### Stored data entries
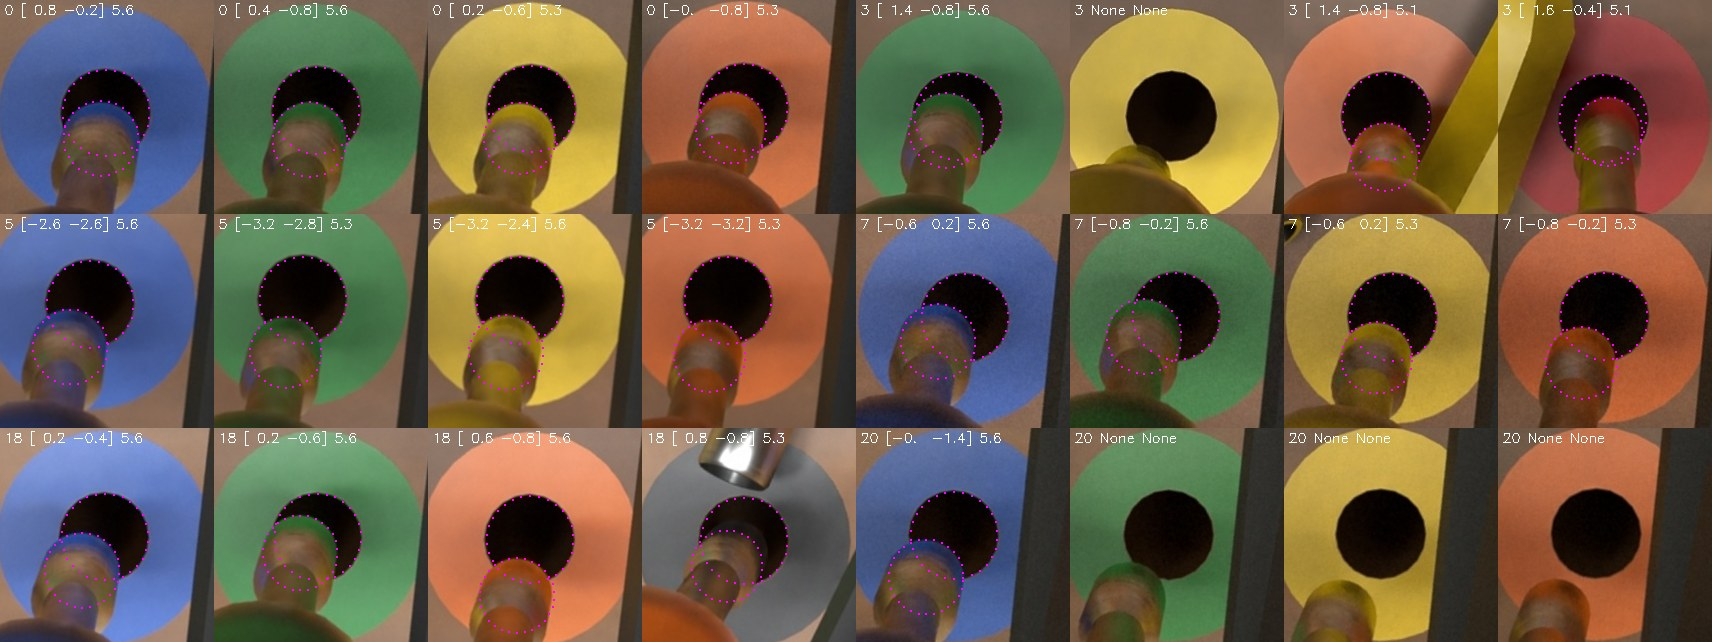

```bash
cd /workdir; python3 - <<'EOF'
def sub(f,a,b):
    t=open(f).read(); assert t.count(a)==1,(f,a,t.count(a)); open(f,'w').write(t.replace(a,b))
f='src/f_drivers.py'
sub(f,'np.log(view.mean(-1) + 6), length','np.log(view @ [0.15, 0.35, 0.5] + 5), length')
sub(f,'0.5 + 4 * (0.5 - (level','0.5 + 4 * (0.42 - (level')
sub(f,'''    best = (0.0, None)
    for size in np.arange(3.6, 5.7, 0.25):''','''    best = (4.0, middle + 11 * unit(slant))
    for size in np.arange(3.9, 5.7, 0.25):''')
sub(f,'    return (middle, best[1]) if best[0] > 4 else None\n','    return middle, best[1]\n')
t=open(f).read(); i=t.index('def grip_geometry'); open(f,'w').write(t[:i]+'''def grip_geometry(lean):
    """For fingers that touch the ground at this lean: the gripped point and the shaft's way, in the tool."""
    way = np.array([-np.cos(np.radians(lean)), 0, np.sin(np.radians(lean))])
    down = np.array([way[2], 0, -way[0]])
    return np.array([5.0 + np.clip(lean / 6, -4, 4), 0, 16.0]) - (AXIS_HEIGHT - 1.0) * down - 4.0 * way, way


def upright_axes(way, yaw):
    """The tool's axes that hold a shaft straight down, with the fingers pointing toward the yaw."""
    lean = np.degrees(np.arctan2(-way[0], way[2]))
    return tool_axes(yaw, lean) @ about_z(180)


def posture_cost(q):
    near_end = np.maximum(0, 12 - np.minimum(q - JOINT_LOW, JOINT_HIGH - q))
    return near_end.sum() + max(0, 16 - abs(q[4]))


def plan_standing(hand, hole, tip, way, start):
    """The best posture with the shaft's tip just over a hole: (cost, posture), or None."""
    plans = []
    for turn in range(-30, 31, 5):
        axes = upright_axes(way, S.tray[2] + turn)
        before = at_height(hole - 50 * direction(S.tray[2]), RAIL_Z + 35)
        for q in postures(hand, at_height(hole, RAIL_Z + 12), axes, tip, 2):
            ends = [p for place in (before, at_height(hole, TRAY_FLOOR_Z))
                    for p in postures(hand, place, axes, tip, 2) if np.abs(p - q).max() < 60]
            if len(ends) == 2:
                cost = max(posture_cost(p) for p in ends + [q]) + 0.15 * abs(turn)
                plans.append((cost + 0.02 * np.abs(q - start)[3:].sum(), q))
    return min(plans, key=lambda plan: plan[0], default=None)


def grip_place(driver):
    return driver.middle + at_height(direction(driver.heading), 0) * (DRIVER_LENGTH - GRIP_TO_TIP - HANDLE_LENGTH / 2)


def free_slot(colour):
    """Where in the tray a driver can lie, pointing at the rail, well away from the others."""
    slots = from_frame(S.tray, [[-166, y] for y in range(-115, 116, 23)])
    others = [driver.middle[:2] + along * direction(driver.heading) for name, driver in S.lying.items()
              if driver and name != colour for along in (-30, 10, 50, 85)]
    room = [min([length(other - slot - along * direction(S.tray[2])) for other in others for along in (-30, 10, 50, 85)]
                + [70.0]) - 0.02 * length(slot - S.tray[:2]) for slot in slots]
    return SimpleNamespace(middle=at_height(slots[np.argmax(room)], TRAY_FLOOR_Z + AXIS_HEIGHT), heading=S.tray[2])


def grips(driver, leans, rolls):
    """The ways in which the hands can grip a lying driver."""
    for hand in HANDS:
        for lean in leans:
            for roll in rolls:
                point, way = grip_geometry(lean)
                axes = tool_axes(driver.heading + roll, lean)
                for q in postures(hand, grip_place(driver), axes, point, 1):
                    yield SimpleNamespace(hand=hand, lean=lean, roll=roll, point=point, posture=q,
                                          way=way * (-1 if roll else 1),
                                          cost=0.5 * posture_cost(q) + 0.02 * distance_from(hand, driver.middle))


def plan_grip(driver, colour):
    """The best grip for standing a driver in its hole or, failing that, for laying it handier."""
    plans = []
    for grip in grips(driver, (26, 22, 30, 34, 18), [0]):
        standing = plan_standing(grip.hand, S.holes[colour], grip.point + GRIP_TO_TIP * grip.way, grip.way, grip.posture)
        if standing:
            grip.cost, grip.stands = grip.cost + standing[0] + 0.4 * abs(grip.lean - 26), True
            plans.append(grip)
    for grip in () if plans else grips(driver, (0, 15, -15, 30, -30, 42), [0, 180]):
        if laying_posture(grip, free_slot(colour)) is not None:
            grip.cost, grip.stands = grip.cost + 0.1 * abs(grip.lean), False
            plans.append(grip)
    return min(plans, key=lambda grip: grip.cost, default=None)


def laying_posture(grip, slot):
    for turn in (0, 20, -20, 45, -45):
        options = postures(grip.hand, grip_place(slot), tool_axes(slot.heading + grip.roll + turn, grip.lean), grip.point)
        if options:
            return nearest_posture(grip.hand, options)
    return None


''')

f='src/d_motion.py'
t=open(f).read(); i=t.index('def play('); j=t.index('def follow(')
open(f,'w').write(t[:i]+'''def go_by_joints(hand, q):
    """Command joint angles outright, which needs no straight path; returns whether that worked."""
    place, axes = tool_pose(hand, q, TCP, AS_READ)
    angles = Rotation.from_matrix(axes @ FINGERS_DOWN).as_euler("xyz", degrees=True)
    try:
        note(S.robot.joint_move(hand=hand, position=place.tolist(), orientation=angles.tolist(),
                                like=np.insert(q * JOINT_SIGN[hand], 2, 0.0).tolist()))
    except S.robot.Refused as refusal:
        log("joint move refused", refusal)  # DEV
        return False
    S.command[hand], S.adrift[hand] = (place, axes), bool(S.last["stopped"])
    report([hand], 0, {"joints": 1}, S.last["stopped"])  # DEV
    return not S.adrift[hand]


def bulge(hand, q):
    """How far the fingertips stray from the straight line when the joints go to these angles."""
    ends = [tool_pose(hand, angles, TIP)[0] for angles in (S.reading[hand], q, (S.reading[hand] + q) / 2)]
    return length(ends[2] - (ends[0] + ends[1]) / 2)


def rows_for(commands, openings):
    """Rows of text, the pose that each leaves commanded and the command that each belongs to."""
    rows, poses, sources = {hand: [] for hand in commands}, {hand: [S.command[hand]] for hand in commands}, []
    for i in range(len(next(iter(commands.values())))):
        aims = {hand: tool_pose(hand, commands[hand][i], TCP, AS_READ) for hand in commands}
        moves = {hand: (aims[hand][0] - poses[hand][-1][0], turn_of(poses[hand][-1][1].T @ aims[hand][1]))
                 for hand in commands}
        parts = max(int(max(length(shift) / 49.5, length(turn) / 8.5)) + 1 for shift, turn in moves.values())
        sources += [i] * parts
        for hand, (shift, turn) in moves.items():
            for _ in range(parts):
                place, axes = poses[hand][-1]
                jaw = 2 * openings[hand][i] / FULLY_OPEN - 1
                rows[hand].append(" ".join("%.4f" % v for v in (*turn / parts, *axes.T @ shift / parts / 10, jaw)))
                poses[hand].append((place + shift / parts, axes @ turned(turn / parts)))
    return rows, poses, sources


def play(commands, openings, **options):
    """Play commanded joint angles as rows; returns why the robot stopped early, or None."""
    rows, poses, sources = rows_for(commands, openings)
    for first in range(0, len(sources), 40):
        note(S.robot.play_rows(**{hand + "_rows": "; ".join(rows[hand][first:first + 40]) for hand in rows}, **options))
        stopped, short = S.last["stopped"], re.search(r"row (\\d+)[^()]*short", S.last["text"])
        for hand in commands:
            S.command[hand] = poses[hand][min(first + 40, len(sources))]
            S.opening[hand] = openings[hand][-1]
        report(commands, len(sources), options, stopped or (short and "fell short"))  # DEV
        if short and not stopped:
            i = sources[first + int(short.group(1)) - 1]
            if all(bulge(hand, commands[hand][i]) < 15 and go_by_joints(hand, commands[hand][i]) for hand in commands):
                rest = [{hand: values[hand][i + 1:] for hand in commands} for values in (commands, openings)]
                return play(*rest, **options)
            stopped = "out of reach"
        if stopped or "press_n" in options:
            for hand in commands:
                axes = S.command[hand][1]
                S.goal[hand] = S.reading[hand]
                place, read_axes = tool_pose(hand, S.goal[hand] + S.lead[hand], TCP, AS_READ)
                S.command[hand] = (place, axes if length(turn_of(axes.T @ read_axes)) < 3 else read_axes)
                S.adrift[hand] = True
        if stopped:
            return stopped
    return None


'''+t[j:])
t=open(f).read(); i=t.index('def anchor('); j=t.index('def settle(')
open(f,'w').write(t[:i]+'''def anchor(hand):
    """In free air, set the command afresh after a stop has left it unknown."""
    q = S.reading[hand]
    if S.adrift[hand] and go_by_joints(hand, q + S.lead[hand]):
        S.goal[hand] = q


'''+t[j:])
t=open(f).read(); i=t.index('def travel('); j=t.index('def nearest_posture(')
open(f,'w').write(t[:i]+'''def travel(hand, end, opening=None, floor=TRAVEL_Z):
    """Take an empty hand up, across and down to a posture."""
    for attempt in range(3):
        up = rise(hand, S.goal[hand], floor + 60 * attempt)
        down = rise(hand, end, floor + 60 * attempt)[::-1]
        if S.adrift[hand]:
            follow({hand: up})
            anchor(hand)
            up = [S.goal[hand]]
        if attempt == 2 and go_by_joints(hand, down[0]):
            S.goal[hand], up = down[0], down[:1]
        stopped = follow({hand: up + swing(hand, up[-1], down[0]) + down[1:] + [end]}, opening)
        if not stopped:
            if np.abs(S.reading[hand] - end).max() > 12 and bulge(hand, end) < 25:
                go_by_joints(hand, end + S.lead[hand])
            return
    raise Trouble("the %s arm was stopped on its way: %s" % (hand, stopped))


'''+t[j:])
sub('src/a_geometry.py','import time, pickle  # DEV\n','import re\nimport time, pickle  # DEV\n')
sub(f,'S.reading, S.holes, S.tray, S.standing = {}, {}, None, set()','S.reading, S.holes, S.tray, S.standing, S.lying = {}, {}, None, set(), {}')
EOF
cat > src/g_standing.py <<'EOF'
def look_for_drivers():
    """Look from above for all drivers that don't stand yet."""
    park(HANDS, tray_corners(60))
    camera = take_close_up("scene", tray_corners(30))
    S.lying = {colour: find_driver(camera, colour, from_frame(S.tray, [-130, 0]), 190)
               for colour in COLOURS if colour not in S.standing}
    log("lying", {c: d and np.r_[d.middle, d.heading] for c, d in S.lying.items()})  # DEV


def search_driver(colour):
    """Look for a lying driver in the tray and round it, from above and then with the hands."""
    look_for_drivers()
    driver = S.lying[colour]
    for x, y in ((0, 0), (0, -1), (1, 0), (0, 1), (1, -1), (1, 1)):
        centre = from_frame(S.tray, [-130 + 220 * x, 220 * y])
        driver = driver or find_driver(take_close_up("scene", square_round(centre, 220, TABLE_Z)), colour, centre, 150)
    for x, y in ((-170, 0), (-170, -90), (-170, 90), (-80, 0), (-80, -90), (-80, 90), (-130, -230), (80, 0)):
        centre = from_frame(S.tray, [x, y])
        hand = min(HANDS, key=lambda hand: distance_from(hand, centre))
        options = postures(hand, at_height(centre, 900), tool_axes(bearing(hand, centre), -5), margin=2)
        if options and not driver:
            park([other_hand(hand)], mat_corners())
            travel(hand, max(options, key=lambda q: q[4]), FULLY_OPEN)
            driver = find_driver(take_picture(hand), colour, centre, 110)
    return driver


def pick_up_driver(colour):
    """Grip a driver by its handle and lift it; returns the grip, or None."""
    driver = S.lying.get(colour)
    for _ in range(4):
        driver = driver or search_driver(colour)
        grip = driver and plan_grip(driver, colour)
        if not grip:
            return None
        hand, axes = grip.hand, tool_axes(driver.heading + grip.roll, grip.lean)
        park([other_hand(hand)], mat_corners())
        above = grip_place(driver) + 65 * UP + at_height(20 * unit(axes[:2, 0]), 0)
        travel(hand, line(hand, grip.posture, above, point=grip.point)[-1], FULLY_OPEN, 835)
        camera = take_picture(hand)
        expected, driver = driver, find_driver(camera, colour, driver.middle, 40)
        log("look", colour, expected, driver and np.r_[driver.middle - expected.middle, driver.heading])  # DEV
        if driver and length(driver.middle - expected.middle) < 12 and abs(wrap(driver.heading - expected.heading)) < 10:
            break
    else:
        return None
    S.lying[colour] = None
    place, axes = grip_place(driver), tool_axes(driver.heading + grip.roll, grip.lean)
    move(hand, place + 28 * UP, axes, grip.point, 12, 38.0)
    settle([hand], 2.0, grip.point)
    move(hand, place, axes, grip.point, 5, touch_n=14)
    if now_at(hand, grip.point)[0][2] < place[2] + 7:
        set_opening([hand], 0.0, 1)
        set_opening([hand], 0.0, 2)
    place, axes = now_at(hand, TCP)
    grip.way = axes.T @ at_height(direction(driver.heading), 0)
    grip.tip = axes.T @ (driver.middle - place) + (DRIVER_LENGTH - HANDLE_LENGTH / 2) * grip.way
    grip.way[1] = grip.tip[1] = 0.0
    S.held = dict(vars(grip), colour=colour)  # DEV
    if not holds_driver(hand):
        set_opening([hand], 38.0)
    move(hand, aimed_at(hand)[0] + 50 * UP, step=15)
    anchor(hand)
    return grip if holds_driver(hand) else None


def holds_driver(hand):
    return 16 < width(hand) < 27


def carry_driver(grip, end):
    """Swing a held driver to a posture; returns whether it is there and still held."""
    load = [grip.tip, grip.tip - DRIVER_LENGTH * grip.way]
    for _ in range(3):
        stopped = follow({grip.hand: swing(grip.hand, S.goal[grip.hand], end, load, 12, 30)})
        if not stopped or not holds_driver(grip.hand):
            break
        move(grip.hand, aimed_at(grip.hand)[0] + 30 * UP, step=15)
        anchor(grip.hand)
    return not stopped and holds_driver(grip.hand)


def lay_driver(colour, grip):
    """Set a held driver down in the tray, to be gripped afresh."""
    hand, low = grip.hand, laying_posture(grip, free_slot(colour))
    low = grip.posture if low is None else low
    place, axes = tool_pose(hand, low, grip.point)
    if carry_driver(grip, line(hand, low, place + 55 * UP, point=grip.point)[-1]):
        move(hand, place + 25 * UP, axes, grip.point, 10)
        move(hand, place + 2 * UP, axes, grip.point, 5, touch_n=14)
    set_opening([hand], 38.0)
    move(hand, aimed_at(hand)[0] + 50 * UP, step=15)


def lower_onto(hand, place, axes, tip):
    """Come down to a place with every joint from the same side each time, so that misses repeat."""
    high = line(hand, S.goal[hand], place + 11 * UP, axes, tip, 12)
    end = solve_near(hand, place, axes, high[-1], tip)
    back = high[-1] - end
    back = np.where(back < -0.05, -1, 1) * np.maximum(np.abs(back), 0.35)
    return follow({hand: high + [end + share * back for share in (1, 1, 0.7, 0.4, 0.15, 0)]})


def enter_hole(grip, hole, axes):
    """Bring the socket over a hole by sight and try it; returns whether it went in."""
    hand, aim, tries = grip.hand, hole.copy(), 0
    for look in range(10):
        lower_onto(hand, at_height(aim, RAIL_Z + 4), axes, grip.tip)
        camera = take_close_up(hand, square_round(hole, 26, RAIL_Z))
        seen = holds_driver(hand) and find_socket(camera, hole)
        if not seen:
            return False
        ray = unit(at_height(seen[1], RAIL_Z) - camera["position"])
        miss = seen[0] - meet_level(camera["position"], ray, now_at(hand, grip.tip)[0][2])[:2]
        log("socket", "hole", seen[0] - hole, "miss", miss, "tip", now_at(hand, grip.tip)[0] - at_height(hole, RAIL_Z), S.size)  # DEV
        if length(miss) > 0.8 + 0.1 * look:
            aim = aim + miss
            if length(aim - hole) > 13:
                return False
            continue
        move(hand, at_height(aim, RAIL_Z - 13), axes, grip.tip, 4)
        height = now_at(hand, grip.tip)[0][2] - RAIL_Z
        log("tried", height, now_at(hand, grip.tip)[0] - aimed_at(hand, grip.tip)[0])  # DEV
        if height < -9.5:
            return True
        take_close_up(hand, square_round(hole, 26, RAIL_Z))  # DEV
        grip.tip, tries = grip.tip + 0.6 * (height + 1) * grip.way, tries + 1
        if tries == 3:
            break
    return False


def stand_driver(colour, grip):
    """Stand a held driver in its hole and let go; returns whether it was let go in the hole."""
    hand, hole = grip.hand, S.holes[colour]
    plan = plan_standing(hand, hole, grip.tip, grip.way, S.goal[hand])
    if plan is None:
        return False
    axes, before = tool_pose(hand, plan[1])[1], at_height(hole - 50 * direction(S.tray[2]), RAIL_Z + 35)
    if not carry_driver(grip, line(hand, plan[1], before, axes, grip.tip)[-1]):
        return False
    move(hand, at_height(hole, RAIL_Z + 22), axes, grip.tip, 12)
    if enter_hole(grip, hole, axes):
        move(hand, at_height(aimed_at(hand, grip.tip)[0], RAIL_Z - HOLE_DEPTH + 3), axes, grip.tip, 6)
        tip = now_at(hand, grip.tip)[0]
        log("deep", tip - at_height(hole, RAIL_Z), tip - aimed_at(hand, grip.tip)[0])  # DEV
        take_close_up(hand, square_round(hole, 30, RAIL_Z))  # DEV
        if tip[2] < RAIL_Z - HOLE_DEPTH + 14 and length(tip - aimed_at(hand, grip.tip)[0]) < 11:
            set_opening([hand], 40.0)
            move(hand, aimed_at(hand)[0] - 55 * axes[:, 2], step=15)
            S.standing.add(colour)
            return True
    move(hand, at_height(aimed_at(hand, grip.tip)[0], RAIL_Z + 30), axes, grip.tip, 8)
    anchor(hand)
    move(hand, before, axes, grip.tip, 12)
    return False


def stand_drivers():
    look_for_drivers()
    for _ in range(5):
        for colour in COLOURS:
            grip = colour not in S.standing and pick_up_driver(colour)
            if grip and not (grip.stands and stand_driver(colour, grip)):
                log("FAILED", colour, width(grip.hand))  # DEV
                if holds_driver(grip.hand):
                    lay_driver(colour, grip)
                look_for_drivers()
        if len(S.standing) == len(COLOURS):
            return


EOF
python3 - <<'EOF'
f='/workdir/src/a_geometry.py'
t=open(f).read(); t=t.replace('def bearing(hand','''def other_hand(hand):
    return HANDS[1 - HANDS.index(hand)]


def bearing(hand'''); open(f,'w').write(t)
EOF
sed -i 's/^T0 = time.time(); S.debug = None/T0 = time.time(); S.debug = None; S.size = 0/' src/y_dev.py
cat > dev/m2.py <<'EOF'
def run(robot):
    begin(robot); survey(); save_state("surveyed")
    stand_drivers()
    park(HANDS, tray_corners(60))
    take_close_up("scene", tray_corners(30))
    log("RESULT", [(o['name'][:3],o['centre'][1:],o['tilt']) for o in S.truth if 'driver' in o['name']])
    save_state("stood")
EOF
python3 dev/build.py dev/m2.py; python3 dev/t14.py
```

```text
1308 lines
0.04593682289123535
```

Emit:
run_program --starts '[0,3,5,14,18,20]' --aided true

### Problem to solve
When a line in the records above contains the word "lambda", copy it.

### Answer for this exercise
    return min(plans, key=lambda plan: plan[0], default=None)
    return min(plans, key=lambda grip: grip.cost, default=None)
        hand = min(HANDS, key=lambda hand: distance_from(hand, centre))
            travel(hand, max(options, key=lambda q: q[4]), FULLY_OPEN)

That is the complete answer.